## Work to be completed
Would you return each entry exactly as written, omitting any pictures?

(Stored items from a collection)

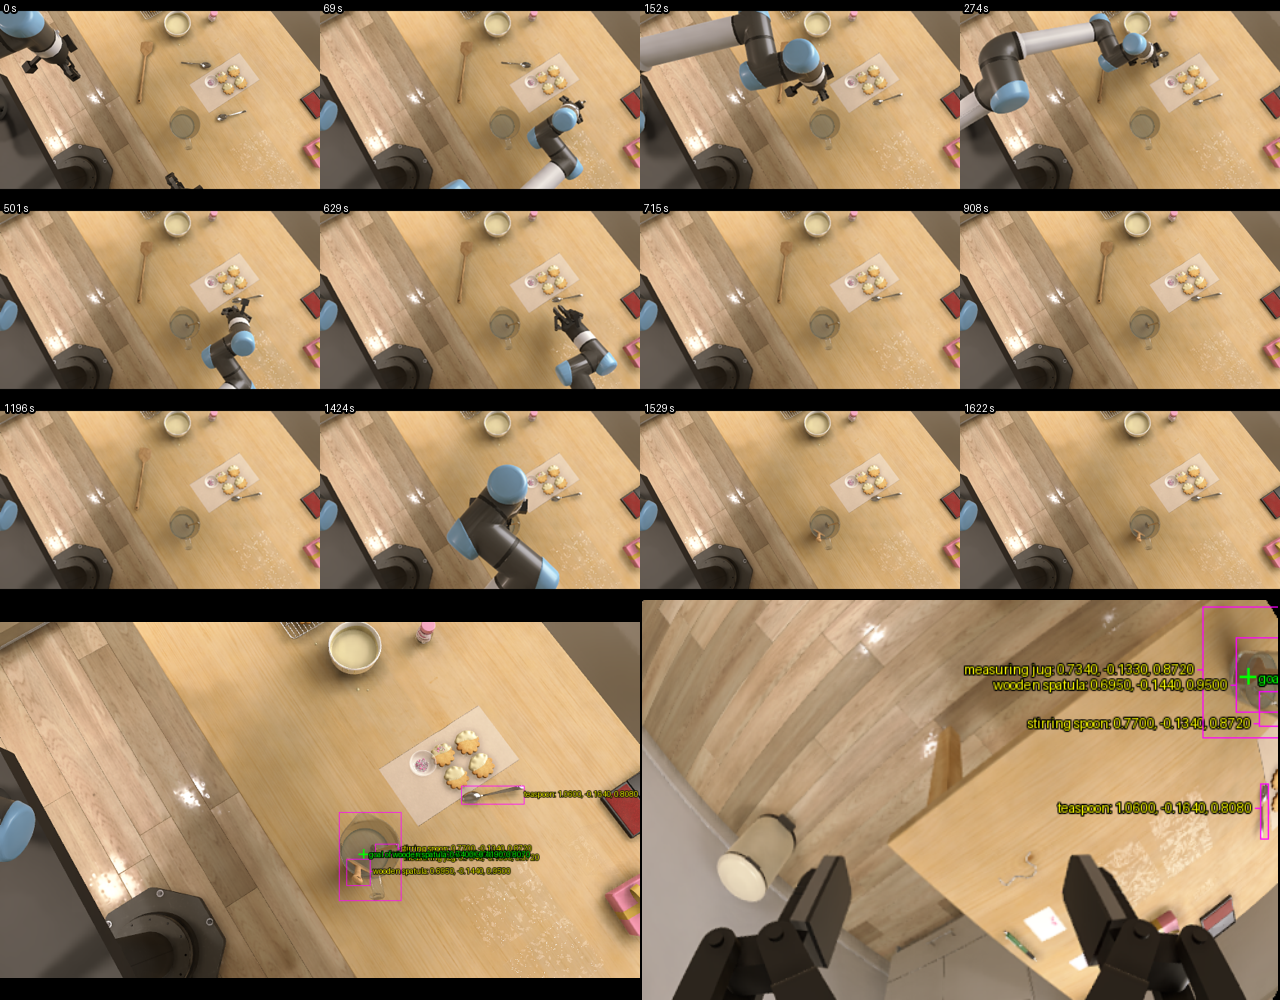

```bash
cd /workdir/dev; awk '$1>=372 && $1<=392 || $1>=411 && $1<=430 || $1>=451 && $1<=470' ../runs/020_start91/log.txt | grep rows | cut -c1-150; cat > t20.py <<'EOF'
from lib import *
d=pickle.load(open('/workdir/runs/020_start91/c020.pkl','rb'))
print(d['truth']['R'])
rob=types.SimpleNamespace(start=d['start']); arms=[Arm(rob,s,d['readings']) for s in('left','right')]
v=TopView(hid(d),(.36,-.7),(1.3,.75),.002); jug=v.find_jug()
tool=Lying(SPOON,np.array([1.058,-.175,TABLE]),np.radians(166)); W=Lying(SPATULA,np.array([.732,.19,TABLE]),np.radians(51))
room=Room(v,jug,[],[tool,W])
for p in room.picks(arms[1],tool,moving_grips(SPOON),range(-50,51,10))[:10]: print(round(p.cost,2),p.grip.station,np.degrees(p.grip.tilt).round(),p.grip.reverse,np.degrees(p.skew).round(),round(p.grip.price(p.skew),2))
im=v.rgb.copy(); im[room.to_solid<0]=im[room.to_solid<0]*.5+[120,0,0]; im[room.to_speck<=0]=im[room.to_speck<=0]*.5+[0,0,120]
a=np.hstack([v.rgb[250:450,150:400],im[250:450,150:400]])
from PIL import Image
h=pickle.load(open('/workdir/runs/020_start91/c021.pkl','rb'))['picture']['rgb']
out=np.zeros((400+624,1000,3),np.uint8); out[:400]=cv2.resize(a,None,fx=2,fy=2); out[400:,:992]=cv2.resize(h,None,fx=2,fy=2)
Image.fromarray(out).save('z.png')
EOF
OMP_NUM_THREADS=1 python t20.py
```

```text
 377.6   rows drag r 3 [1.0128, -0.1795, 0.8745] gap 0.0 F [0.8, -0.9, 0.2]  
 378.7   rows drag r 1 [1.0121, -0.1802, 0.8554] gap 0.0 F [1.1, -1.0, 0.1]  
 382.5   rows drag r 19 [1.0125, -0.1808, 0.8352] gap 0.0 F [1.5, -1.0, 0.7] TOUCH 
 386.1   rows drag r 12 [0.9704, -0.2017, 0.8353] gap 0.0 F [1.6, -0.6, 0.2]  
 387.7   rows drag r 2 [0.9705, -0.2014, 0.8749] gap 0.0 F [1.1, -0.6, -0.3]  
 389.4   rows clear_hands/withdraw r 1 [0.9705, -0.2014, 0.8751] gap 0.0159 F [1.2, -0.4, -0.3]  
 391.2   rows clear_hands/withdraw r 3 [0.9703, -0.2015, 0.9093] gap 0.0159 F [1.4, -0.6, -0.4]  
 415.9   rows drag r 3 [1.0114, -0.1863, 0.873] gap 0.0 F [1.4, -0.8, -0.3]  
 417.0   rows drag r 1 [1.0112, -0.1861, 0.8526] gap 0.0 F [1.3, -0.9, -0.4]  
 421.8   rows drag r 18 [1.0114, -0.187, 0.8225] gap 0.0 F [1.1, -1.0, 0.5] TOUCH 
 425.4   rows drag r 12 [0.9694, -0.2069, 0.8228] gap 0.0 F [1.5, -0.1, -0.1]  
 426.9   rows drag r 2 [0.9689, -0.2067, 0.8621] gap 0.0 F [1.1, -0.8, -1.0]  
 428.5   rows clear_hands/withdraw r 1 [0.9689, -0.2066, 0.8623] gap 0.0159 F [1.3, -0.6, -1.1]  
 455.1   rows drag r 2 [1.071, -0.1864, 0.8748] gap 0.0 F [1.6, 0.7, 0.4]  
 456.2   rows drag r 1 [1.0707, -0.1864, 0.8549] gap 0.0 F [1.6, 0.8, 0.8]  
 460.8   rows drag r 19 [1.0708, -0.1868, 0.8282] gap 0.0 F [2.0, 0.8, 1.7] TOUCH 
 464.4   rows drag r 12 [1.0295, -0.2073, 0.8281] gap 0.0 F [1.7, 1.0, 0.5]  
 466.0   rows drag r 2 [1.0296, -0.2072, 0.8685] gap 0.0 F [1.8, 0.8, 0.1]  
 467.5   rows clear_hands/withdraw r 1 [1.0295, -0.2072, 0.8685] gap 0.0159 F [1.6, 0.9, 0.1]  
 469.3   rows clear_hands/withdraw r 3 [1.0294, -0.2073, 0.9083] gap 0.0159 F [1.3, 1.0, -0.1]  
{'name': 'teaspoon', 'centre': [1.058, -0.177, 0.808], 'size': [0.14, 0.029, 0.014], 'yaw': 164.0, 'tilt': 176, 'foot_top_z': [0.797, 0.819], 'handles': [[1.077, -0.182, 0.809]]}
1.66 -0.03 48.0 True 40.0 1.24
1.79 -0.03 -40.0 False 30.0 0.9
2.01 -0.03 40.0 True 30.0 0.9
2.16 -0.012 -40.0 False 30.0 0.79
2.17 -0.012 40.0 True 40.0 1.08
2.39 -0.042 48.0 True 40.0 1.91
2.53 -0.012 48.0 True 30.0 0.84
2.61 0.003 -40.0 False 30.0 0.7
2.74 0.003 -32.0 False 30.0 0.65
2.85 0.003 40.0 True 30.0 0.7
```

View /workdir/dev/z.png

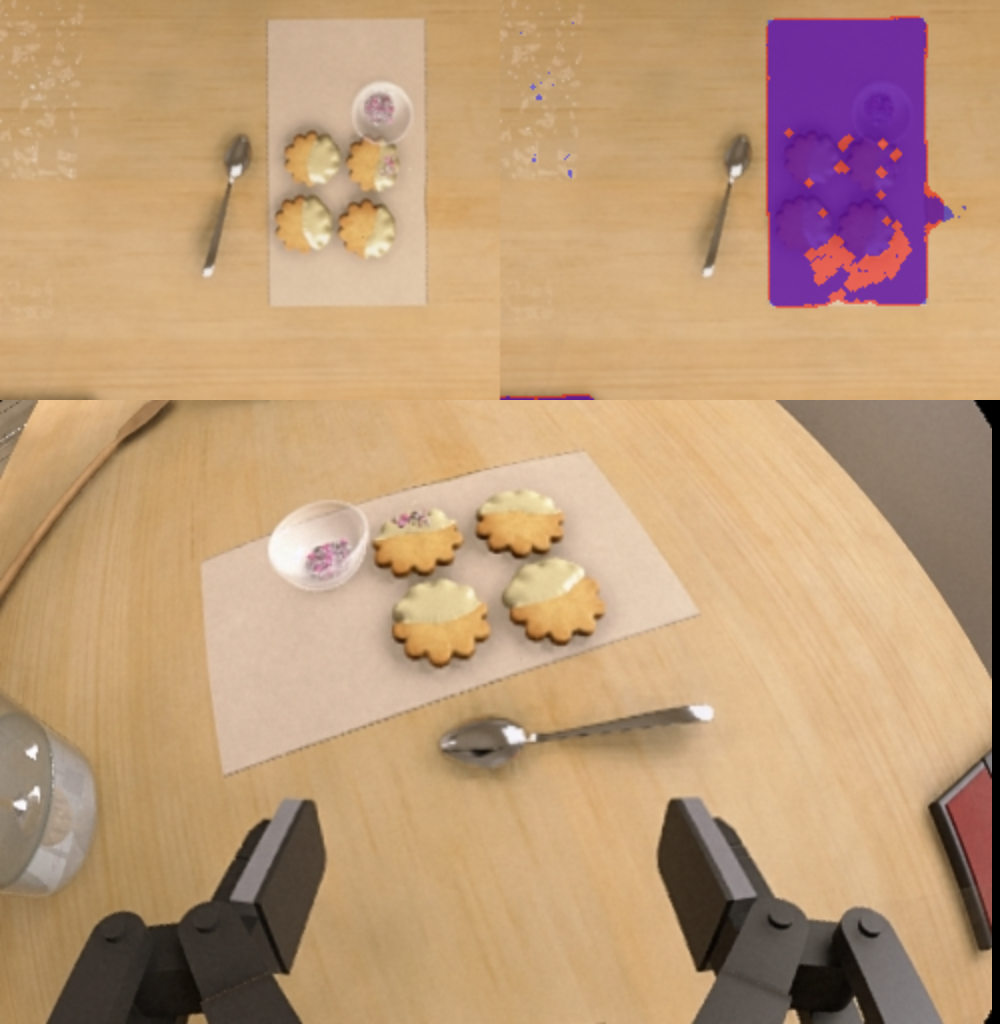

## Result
```bash
cd /workdir/dev; awk '$1>=372 && $1<=392 || $1>=411 && $1<=430 || $1>=451 && $1<=470' ../runs/020_start91/log.txt | grep rows | cut -c1-150; cat > t20.py <<'EOF'
from lib import *
d=pickle.load(open('/workdir/runs/020_start91/c020.pkl','rb'))
print(d['truth']['R'])
rob=types.SimpleNamespace(start=d['start']); arms=[Arm(rob,s,d['readings']) for s in('left','right')]
v=TopView(hid(d),(.36,-.7),(1.3,.75),.002); jug=v.find_jug()
tool=Lying(SPOON,np.array([1.058,-.175,TABLE]),np.radians(166)); W=Lying(SPATULA,np.array([.732,.19,TABLE]),np.radians(51))
room=Room(v,jug,[],[tool,W])
for p in room.picks(arms[1],tool,moving_grips(SPOON),range(-50,51,10))[:10]: print(round(p.cost,2),p.grip.station,np.degrees(p.grip.tilt).round(),p.grip.reverse,np.degrees(p.skew).round(),round(p.grip.price(p.skew),2))
im=v.rgb.copy(); im[room.to_solid<0]=im[room.to_solid<0]*.5+[120,0,0]; im[room.to_speck<=0]=im[room.to_speck<=0]*.5+[0,0,120]
a=np.hstack([v.rgb[250:450,150:400],im[250:450,150:400]])
from PIL import Image
h=pickle.load(open('/workdir/runs/020_start91/c021.pkl','rb'))['picture']['rgb']
out=np.zeros((400+624,1000,3),np.uint8); out[:400]=cv2.resize(a,None,fx=2,fy=2); out[400:,:992]=cv2.resize(h,None,fx=2,fy=2)
Image.fromarray(out).save('z.png')
EOF
OMP_NUM_THREADS=1 python t20.py
```

```text
 377.6   rows drag r 3 [1.0128, -0.1795, 0.8745] gap 0.0 F [0.8, -0.9, 0.2]  
 378.7   rows drag r 1 [1.0121, -0.1802, 0.8554] gap 0.0 F [1.1, -1.0, 0.1]  
 382.5   rows drag r 19 [1.0125, -0.1808, 0.8352] gap 0.0 F [1.5, -1.0, 0.7] TOUCH 
 386.1   rows drag r 12 [0.9704, -0.2017, 0.8353] gap 0.0 F [1.6, -0.6, 0.2]  
 387.7   rows drag r 2 [0.9705, -0.2014, 0.8749] gap 0.0 F [1.1, -0.6, -0.3]  
 389.4   rows clear_hands/withdraw r 1 [0.9705, -0.2014, 0.8751] gap 0.0159 F [1.2, -0.4, -0.3]  
 391.2   rows clear_hands/withdraw r 3 [0.9703, -0.2015, 0.9093] gap 0.0159 F [1.4, -0.6, -0.4]  
 415.9   rows drag r 3 [1.0114, -0.1863, 0.873] gap 0.0 F [1.4, -0.8, -0.3]  
 417.0   rows drag r 1 [1.0112, -0.1861, 0.8526] gap 0.0 F [1.3, -0.9, -0.4]  
 421.8   rows drag r 18 [1.0114, -0.187, 0.8225] gap 0.0 F [1.1, -1.0, 0.5] TOUCH 
 425.4   rows drag r 12 [0.9694, -0.2069, 0.8228] gap 0.0 F [1.5, -0.1, -0.1]  
 426.9   rows drag r 2 [0.9689, -0.2067, 0.8621] gap 0.0 F [1.1, -0.8, -1.0]  
 428.5   rows clear_hands/withdraw r 1 [0.9689, -0.2066, 0.8623] gap 0.0159 F [1.3, -0.6, -1.1]  
 455.1   rows drag r 2 [1.071, -0.1864, 0.8748] gap 0.0 F [1.6, 0.7, 0.4]  
 456.2   rows drag r 1 [1.0707, -0.1864, 0.8549] gap 0.0 F [1.6, 0.8, 0.8]  
 460.8   rows drag r 19 [1.0708, -0.1868, 0.8282] gap 0.0 F [2.0, 0.8, 1.7] TOUCH 
 464.4   rows drag r 12 [1.0295, -0.2073, 0.8281] gap 0.0 F [1.7, 1.0, 0.5]  
 466.0   rows drag r 2 [1.0296, -0.2072, 0.8685] gap 0.0 F [1.8, 0.8, 0.1]  
 467.5   rows clear_hands/withdraw r 1 [1.0295, -0.2072, 0.8685] gap 0.0159 F [1.6, 0.9, 0.1]  
 469.3   rows clear_hands/withdraw r 3 [1.0294, -0.2073, 0.9083] gap 0.0159 F [1.3, 1.0, -0.1]  
{'name': 'teaspoon', 'centre': [1.058, -0.177, 0.808], 'size': [0.14, 0.029, 0.014], 'yaw': 164.0, 'tilt': 176, 'foot_top_z': [0.797, 0.819], 'handles': [[1.077, -0.182, 0.809]]}
1.66 -0.03 48.0 True 40.0 1.24
1.79 -0.03 -40.0 False 30.0 0.9
2.01 -0.03 40.0 True 30.0 0.9
2.16 -0.012 -40.0 False 30.0 0.79
2.17 -0.012 40.0 True 40.0 1.08
2.39 -0.042 48.0 True 40.0 1.91
2.53 -0.012 48.0 True 30.0 0.84
2.61 0.003 -40.0 False 30.0 0.7
2.74 0.003 -32.0 False 30.0 0.65
2.85 0.003 40.0 True 30.0 0.7
```

View /workdir/dev/z.png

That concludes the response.